Девчонка вскинула на него взгляд.
Борис отвел свой, прошел мимо, оставив всех четверых позади, на площадке. Здесь своя жизнь. В нее не вмешиваешься, как не вмешиваешься в жизнь саванны, проезжая на джипе. Гиены рвут слонят. А львы антилоп. Жалко. Но такова жизнь. Чужая жизнь.
Он услышал, как страшненькая девица спросила:
– К директору балета как пройти?
Борис все-таки остановился. Обернулся. Трое парней стояли, сложив руки на груди крест-накрест. В глазах злорадная тревога: о, так она собирается ябедничать директору балета?
– Я знаю, – пробормотала им девчонка. – Просто не помню.
– Дорогая, ну вспоминай! – весело поддел один.
– Карту купи, – добродушно посоветовал второй.
– Тут тебе не Питер, – ласково заключил третий. – Это Москва. Тут все большое.
Когда ему было – ну не двадцать, нет, а сколько? Десять? В десять Борис сам был едой. Как эта вот.
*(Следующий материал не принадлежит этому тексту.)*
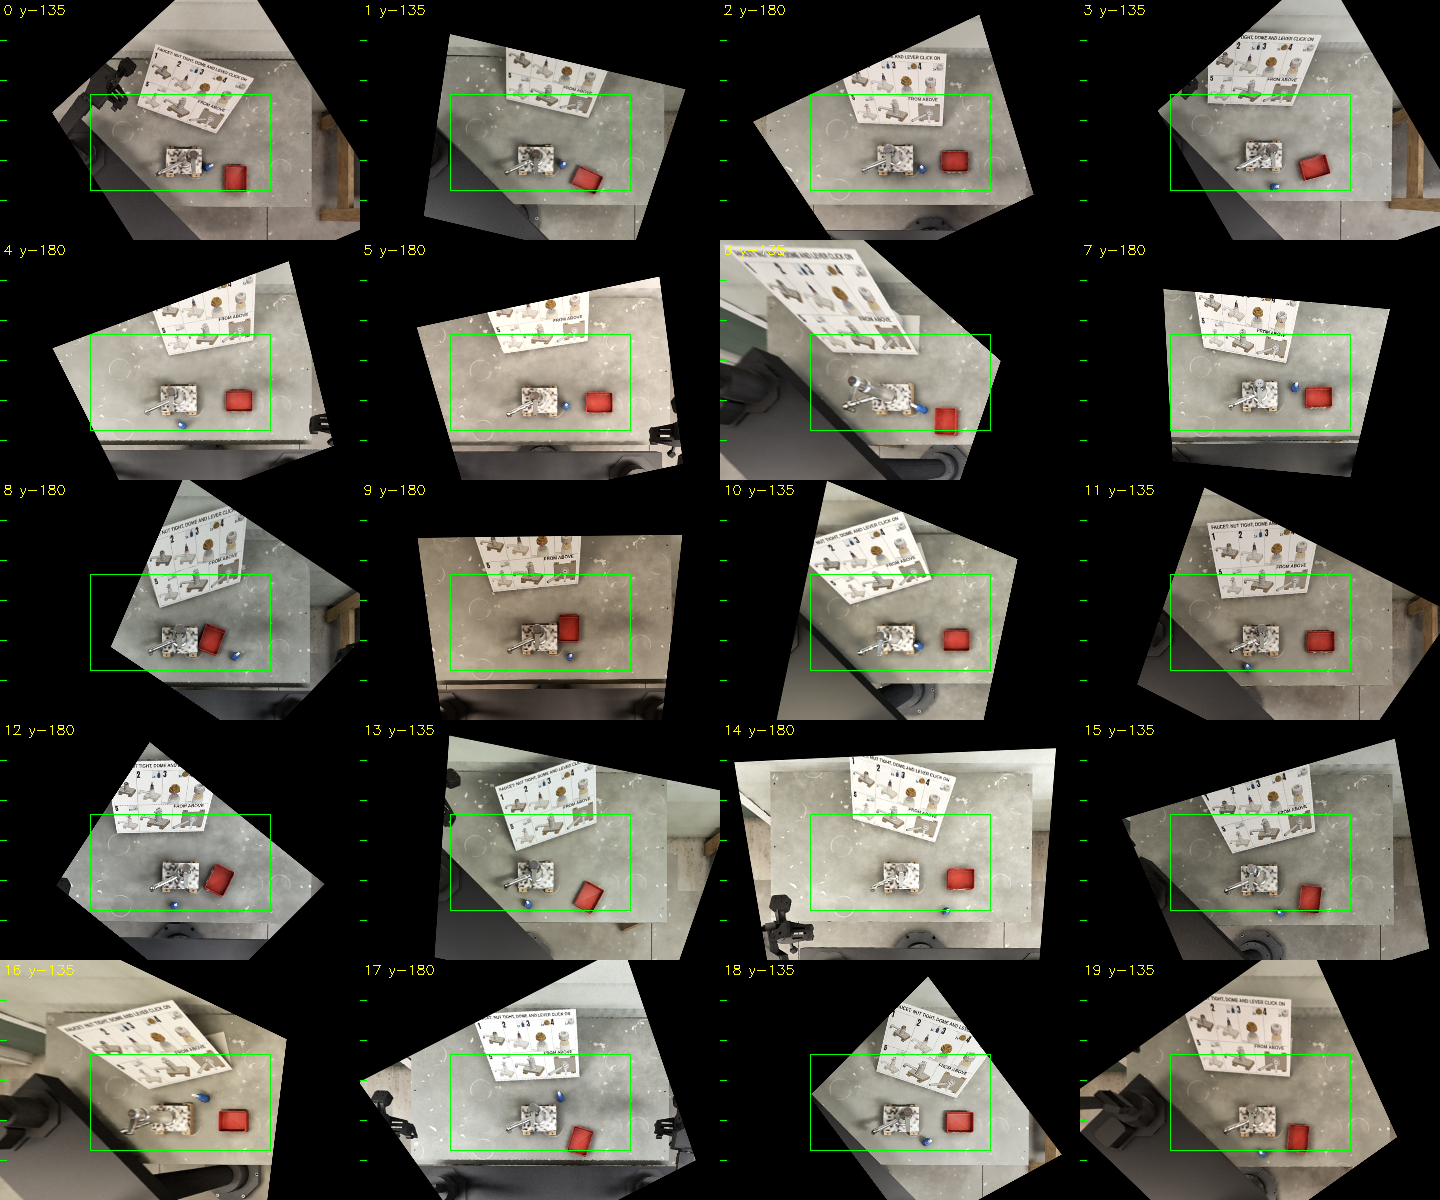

Но все меняется. Все. Где теперь те сильные наглые гопники, которые во дворе поднимали его, первоклашку за ноги вниз головой? Ответ знает государственная статистика: мужчины в русской провинции не живут дольше шестидесяти, умирают – от алкоголя.
А он в шестьдесят – миллионер и глава компании. И не говорите, что это ничего не меняет. Что еда – это пожизненно. Меняется все. Даже прошлое.
Борис окликнул ее с лестницы:
– Вам к директору балета?
Она обернулась.
– Да.
Тащить ее с собой не хотелось. Не стоит вмешиваться в жизнь саванны слишком сильно. Борис ограничился тем, что объяснил, как пройти.
– Спасибо.
Он посторонился. Она из вежливости обошла его на лестнице медленно – а потом припустила вверх, цепляясь мускулистой рукой за перила, перескакивая через две ступеньки длинными худыми ногами.
Аким всегда смотрел человеку в лоб, а не в глаза. Иначе с артистами никак. Особенно с артистками. Давят, пока не найдут и продавят слабину. А потом на шею сядут и ножки в рот положат.
Им все кажется, что он один из них. Зря!
Он больше не один из них. Он – босс.
Немного поганая, конечно, должность: директор балета. Вроде директор, но все же не совсем настоящий.
На пенсию ради этого пришлось уйти раньше срока. В тридцать шесть. Но Аким не жалел. От мысли о пенсии у него сжимался желудок. «Принц на пенсии», – провожали шепотком таких: порывистых сухоньких старичков с пегими кудрями – рыщущих, заискивающих и тут же бьющих фанаберией, как копытом («я – народный артист!»), никчемных, ненужных.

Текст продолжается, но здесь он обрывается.